県農業研究センター主任研究員 長浜隆市さん:
こちらが新しく開発された新品種のヘチマです

Q.名前は?

県農業研究センター主任研究員 長浜隆市さん:
”美らヘチマ”です

均一な太さできれいな円筒形のヘチマ。この美しい形が美らヘチマの特徴なのだろうか。

県農業研究センター主任研究員 長浜隆市さん:
1番大きな特徴は果肉が黒くならない

黒くならない!?

変色しない秘密とは

従来のヘチマは切ったり、加熱調理すると黒く変色すること多いが、この美らヘチマは熱を加えても果肉の色は白いままだ。

県農業研究センター主任研究員 長浜隆市さん:
黒くなる原因は酵素の働きによって黒くなるんですけど、りんごを切っておいておくと酸化して黒くなるのと同じ原理でその酵素を作らない品種

変色の原因となる酵素を含まない美らヘチマ。
ヘチマは路地栽培が多く形にバラつきがあったり、夏が収穫シーズンで年間を通じた出荷が課題だったため、もともとはビニールハウスで安定した生産ができる品種を開発しようと2013年に試験研究をスタート。
その際、加熱時の変色についても改良を加え、2022年ついに「美らヘチマ」が誕生した。

県農業研究センター主任研究員 長浜隆市さん:
ヘチマが苦手なこどもや本土の方とか、ヘチマをあまり食べた事がない方でも独特の土臭さも軽減されて見た目も黒くなくて、きれいなので食べるキッカケになりやすいと思います

料理人の評価は

約10年の開発期間を経て誕生した美らヘチマ。島野菜に精通している料理人はどう評価するのだろうか。

70種類以上の豊富なメニューが人気の沖縄家庭料理の店「まんじゅまい」の店主・冨永實憲さんだ。

まんじゅまい店主 冨永實憲さん:
僕らはみそ炒めを中心に出しています。
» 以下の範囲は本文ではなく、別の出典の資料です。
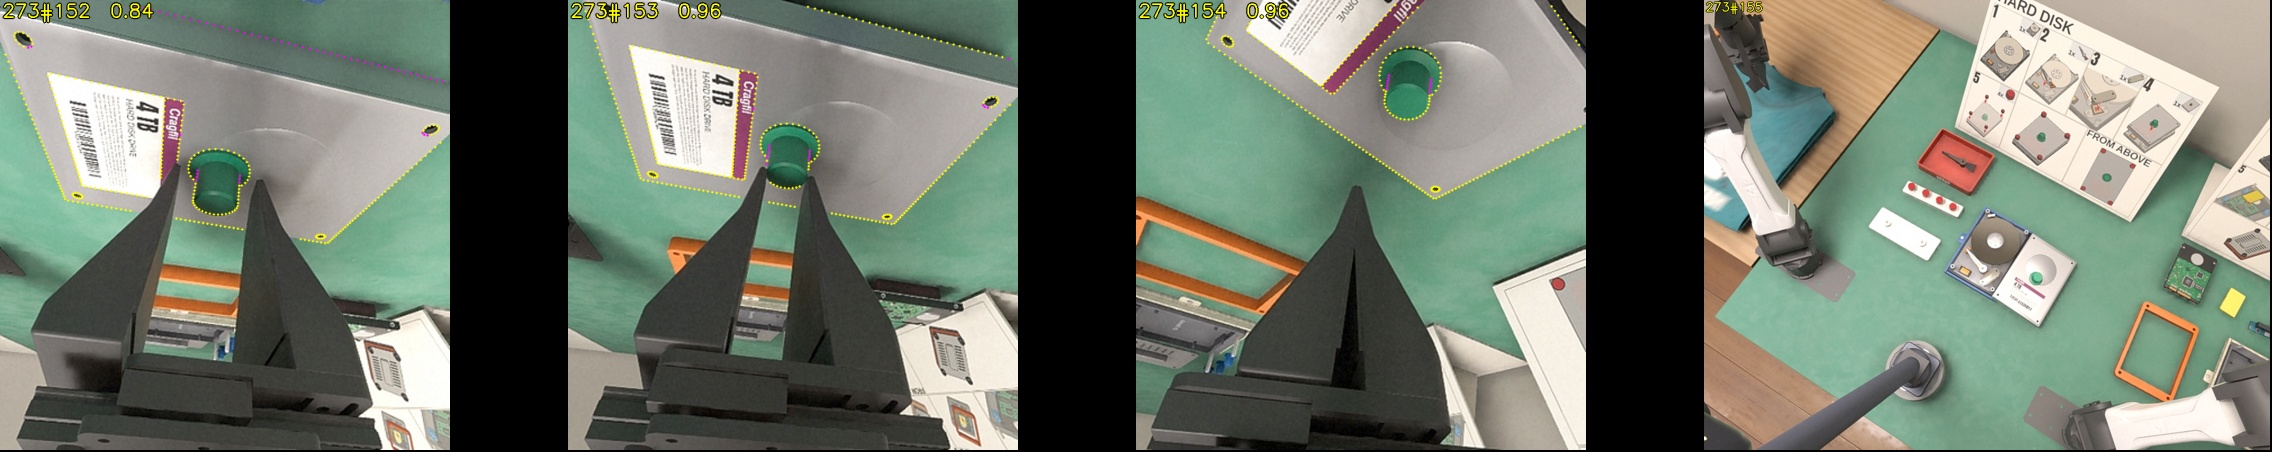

料理の出来上がりが黒っぽいからお客さんは何かおかしいなと。そのヘチマをすぐに捨てた事もある

これまで加熱した際の変色に悩まされてきたという冨永さん。

まんじゅまい店主 冨永實憲さん:
一級品だね。試しにやってみましょうね。

そこで、人気メニューのヘチマのみそ炒めを特別に美らヘチマを使って調理してもらう。

まずは皮をむいて輪切りに──

まんじゅまい店主 冨永實憲さん:
料理するときには、バラの花じゃないけどあまり匂いはしない

早速匂いに変化を感じた富永さん。次は鍋を温め加熱調理開始。強火で炒め始めて約1分。

まんじゅまい店主 冨永實憲さん:
まったく一緒だね。内容は全く一緒だけどグリーンが消えないというのが凄いね。色もおいしそうじゃないですか。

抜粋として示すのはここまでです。